При всем желании и старании за одну ночь Большкову не удалось опамятовать всех. Он сумел лишь наскоро прочистить чакры тем, кто лежал в глубоком беспамятстве, да успокоительными травяными настоями унять стенания и рыдания наиболее несчастных. С рассветом лекарь вернулся к себе на хутор подкрепить силы обильным завтраком – и смягчившаяся Лизавета, снисходя к его подвигу, даже позволила ему для окончательного взбодрения выпить малую чарку благоносной калгановки, на сосуд с коей усталый лекарь во время завтрака то и дело взглядывал с вожделением во взоре, приговаривая, сколь она полезна для его истомленного желудка. После чарки глаза Большкова взблеснули было, и он, протягивая сызнова руку к сосуду, изрек: «Сказал же апостол Павел: Впредь пей не одну воду, но употребляй немного вина, ради желудка твоего и частых твоих недугов», — в ответ на что Лизавета, поджав губы, тут же ответствовала: «Человек некий винопийца бяше, меры в питии хранити не знаше, темже многажды повнегда упися, в очию его всяка вещь двоися»[60], — и быстро убрала калгановку подальше. Большков только вздохнул.
В некотором расслаблении Богдан внимал рассказам лекаря, и сердце его сжималось от сострадания. «Какое нелепое несчастье! — думал он. — Какое несообразное!
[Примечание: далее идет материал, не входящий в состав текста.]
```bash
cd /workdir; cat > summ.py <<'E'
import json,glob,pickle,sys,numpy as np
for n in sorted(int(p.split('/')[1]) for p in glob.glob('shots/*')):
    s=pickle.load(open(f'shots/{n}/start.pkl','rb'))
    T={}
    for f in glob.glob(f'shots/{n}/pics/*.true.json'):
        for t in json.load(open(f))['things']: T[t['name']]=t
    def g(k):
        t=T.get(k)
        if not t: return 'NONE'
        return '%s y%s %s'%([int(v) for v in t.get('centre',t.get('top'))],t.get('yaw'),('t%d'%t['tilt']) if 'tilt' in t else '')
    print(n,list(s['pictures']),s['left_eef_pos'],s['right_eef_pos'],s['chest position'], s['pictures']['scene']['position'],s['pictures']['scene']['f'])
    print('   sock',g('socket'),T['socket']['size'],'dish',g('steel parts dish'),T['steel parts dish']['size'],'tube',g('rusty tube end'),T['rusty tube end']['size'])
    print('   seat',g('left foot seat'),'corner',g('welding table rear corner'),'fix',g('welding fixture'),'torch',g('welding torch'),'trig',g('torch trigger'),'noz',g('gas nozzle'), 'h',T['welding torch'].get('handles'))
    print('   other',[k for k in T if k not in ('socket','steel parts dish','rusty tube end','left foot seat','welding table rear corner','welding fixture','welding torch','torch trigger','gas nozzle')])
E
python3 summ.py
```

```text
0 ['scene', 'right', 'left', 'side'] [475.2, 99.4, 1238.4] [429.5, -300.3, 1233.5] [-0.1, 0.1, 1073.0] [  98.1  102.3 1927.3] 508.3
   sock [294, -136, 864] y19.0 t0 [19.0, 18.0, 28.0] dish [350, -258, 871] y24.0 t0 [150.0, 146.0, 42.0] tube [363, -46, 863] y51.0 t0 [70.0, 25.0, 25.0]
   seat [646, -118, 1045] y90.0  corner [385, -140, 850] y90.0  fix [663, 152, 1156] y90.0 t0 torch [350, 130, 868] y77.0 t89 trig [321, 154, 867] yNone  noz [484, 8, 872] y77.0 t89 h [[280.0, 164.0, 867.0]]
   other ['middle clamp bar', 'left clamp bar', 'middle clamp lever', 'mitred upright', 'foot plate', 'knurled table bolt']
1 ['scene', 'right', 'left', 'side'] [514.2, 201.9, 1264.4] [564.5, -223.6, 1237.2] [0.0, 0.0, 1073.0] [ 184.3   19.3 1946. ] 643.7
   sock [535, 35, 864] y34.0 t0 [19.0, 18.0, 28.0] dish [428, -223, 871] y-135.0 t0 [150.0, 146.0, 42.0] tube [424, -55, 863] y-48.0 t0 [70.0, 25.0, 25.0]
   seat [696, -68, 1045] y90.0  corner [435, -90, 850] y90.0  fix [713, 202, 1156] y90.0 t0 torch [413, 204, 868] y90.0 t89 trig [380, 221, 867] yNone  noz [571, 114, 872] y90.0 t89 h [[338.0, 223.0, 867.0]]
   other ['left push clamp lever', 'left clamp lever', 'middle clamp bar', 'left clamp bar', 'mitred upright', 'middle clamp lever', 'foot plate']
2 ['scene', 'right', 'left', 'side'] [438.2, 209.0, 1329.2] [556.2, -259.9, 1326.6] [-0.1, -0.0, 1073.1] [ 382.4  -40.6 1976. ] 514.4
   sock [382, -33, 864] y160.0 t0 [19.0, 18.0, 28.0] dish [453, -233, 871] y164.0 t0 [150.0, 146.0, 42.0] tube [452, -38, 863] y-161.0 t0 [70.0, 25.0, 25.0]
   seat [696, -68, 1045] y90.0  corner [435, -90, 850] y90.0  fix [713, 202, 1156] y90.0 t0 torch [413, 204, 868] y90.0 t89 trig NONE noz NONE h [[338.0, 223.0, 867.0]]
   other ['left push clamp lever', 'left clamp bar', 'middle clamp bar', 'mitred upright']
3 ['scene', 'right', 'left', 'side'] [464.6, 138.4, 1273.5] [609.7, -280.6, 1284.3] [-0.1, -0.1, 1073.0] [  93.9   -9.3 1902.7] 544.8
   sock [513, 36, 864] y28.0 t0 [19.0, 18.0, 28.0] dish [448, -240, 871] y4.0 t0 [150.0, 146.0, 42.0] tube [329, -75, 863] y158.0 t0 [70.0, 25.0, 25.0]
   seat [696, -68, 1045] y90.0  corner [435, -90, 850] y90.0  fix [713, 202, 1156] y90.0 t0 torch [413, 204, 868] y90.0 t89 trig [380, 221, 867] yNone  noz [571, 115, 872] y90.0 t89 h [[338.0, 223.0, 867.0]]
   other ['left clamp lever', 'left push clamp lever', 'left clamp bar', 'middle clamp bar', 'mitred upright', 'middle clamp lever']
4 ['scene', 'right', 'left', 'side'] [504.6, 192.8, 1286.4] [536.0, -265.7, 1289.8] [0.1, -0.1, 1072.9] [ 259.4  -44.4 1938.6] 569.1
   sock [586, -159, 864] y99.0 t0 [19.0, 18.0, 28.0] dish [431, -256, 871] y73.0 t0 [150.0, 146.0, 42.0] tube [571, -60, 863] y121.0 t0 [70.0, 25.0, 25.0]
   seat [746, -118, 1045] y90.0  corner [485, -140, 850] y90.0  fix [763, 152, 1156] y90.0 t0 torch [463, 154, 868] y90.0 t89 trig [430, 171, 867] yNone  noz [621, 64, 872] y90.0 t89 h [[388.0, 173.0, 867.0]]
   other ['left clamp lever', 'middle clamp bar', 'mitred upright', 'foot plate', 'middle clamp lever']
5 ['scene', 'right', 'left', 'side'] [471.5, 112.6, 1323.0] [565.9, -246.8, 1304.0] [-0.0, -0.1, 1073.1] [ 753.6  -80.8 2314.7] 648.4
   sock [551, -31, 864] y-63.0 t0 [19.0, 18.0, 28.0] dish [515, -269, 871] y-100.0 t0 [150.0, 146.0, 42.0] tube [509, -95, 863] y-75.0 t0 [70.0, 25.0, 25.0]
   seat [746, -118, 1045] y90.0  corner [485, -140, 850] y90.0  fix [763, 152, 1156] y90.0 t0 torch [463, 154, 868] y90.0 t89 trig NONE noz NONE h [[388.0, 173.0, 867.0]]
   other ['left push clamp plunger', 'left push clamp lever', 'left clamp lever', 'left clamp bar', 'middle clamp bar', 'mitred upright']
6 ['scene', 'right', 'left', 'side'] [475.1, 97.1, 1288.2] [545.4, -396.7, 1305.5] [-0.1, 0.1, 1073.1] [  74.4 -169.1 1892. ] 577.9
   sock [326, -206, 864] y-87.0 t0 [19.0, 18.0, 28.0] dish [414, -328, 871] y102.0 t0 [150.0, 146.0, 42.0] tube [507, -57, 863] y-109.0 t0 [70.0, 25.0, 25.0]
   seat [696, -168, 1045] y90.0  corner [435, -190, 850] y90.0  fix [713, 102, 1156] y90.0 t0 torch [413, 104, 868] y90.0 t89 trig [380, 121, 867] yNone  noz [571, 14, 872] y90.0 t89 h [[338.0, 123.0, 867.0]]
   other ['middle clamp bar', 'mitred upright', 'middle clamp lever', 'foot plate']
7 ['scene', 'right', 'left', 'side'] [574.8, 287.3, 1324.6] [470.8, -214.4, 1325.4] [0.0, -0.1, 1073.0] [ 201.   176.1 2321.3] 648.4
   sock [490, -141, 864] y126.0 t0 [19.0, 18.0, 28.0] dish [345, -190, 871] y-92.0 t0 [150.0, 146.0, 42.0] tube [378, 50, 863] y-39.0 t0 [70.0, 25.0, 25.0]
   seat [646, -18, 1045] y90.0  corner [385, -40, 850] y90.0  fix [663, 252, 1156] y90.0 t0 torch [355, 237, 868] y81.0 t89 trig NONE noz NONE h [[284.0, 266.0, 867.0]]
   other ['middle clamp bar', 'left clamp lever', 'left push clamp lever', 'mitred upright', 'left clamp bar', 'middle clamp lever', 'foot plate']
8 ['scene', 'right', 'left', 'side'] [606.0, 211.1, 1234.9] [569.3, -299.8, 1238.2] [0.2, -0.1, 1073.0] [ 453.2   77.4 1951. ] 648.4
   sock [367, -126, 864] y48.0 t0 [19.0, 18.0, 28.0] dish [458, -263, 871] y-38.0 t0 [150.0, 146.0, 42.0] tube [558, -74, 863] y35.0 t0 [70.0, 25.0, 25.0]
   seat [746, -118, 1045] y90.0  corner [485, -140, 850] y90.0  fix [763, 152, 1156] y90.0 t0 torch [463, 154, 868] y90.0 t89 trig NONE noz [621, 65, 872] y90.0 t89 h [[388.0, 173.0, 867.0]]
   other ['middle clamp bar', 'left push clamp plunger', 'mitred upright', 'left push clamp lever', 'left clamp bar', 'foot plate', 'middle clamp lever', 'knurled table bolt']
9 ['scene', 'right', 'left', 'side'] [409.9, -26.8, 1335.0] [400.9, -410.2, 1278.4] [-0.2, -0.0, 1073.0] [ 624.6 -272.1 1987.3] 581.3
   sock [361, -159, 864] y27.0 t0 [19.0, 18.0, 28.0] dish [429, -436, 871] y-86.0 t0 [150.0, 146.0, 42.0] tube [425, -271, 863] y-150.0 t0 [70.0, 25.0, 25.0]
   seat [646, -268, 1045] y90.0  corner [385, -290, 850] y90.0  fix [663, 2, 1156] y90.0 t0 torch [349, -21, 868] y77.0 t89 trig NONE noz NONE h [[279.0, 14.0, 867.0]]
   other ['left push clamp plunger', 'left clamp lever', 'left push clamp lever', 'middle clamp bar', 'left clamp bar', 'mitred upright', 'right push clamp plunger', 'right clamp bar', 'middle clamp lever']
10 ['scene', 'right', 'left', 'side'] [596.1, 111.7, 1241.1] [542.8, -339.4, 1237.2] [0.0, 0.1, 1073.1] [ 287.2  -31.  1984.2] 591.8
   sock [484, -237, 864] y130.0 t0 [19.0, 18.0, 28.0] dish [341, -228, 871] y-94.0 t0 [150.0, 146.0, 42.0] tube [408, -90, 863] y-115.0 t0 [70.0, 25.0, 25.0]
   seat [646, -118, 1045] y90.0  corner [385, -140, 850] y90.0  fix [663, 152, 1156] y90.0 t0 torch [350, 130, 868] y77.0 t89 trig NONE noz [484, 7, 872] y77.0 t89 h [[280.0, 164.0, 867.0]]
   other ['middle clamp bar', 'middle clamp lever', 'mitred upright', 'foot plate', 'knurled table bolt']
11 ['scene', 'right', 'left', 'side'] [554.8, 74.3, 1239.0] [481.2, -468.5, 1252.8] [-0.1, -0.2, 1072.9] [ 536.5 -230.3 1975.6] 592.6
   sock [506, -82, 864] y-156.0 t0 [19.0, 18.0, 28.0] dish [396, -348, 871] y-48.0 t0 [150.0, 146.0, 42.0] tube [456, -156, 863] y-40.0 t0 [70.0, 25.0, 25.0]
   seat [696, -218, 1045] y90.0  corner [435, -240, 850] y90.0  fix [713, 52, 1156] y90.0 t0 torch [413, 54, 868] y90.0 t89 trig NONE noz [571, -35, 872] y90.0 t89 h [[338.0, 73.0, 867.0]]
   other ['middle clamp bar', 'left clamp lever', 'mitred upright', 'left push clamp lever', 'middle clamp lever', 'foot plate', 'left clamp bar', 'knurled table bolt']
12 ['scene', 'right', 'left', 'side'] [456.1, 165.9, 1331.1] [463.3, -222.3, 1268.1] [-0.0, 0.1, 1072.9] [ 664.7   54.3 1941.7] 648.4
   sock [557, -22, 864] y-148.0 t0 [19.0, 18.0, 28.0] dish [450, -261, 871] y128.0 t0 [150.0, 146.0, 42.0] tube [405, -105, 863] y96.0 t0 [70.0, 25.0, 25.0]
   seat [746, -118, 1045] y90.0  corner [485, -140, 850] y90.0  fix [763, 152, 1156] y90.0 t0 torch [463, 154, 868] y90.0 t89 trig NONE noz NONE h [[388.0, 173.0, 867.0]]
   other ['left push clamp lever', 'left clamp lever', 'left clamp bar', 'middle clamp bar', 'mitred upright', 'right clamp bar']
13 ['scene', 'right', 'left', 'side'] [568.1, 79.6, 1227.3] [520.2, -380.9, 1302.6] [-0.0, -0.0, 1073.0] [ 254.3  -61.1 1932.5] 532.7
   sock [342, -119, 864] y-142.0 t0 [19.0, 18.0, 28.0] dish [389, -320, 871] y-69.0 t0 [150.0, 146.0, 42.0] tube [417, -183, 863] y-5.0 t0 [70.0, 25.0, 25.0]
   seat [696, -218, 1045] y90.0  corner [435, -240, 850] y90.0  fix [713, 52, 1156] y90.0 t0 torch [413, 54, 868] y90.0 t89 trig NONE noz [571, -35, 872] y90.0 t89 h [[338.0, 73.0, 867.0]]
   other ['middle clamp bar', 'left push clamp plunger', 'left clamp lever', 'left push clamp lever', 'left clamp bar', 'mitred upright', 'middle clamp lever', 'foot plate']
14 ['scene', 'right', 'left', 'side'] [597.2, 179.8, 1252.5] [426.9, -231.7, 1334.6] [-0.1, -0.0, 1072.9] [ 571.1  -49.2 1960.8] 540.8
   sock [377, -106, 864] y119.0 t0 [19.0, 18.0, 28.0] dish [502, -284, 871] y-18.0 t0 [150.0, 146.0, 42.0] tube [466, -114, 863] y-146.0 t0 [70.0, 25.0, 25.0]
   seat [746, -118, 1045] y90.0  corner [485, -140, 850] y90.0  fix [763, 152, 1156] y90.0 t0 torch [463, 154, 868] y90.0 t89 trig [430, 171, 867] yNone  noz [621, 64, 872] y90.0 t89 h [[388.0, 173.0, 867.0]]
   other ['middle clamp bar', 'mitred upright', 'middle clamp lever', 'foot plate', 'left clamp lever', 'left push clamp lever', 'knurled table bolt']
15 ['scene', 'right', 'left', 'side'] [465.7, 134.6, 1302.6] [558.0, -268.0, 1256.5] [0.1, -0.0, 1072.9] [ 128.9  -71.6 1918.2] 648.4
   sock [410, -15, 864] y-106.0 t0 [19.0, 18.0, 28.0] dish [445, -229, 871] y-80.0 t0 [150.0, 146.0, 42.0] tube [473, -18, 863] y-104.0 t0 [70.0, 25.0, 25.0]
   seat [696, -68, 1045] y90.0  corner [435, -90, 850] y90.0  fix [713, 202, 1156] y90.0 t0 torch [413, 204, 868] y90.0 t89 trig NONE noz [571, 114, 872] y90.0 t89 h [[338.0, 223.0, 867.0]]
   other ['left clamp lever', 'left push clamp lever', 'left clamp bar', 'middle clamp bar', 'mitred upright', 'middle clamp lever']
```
Ровно из далекого-далекого прошлого вдруг вынырнуло пузырем… и лопнуло, чуть прикоснулся хоть один нормальный, не омраченный подданный извне». И все же оно, это мелкое остаточное несчастье горстки помраченных и заблудших людей казалось таким незначительным, таким мелким в сравнении с вечными, общими, всеобъемлющими проблемами… например, с проблемой чар… лисьих… ровно сам «Персиковый источник» по сравнению со всей бескрайней Ордусыо.
Конечно, добросовестного законника казус «Персикового источника» ставил в щекотливое положение. Собственно говоря, танским кодексом было предусмотрено наказание за всевозможное колдовство, и хотя соответствующая статья давным-давно уж не находила применения, она традиционно перепархивала из издания в издание этого основополагающего правового текста[61].
При желании ее можно было вменить виновному именно сейчас; действия Виссариона вполне истолковывались как магия с целью добиться безудержной любви своих трудников, а вдобавок – извлечения из той любви неправедного дохода. «Опять любовь… — думал Богдан. — О, сколь она многолика…» Ему отчаянно не хотелось привлекать Виссариона по этой статье. После короткой внутренней борьбы, внешне никак не проявившейся, он и впрямь решил дать старшим тангутам возможность разобраться с племянником по лисьей линии самим. Их так мало осталось в роду. Двое. Лишать их вновь обретенного младшего родственника и нарушать тем их траур по почившей тетушке было бы нечеловеколюбиво. «Учитель, когда ловил рыбу, удил, но не забрасывал сеть, а когда стрелял птиц, не бил тех, что сидят на земле»[62], — в который раз вспомнилось Богдану.